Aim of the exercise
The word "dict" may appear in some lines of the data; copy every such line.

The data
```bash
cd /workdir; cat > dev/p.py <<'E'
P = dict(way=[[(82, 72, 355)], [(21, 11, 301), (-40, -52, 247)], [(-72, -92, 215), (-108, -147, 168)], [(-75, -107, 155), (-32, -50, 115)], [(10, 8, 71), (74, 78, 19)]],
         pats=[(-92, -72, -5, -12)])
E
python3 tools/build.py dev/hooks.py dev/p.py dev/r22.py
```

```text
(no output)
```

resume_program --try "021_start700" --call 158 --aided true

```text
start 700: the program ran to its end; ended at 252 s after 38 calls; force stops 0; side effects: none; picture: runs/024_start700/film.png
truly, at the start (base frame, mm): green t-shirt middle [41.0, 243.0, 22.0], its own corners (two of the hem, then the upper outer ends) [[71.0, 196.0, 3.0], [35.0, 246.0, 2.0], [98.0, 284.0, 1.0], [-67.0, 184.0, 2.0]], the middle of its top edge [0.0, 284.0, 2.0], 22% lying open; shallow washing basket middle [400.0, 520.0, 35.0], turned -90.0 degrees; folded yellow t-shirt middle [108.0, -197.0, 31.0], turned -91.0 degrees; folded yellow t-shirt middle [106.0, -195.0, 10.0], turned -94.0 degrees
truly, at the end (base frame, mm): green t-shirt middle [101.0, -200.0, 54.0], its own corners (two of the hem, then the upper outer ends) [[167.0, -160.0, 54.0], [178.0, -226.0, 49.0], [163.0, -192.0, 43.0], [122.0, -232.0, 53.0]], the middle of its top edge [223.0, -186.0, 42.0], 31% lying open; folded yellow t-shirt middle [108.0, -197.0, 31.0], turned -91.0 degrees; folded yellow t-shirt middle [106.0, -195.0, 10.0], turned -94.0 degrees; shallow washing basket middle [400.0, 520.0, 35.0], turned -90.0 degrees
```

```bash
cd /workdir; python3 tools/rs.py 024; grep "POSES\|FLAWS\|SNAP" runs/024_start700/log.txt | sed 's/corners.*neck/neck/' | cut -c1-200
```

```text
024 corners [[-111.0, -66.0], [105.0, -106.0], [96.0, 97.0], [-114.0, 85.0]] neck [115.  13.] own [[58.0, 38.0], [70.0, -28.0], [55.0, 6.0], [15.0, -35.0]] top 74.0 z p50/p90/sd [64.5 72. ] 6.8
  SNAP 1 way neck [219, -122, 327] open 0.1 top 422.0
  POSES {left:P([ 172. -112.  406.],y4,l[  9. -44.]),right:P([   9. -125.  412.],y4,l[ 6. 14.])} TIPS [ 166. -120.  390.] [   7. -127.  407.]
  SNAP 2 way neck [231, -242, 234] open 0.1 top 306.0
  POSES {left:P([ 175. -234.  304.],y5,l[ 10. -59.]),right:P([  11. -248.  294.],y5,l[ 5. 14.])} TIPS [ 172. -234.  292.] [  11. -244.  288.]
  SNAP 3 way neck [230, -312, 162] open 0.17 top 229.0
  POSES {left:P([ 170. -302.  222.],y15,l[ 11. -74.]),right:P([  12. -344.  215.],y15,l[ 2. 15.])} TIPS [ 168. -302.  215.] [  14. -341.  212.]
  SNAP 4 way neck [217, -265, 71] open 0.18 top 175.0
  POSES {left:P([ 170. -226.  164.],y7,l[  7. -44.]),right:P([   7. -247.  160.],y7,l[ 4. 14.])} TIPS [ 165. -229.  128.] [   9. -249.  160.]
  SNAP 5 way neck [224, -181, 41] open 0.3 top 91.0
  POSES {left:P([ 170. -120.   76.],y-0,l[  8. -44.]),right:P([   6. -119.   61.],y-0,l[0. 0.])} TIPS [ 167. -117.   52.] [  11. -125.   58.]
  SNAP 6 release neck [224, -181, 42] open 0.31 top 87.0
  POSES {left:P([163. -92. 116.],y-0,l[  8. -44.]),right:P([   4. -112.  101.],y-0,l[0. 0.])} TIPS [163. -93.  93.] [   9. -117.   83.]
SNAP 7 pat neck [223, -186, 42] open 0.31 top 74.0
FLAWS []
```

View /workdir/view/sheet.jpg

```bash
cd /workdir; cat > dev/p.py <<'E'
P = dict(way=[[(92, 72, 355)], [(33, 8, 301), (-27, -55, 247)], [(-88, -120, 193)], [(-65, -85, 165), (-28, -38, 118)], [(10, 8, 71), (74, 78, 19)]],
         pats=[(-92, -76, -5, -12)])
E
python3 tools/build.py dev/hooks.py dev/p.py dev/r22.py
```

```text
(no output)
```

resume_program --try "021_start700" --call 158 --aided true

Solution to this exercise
P = dict(way=[[(82, 72, 355)], [(21, 11, 301), (-40, -52, 247)], [(-72, -92, 215), (-108, -147, 168)], [(-75, -107, 155), (-32, -50, 115)], [(10, 8, 71), (74, 78, 19)]],
P = dict(way=[[(92, 72, 355)], [(33, 8, 301), (-27, -55, 247)], [(-88, -120, 193)], [(-65, -85, 165), (-28, -38, 118)], [(10, 8, 71), (74, 78, 19)]],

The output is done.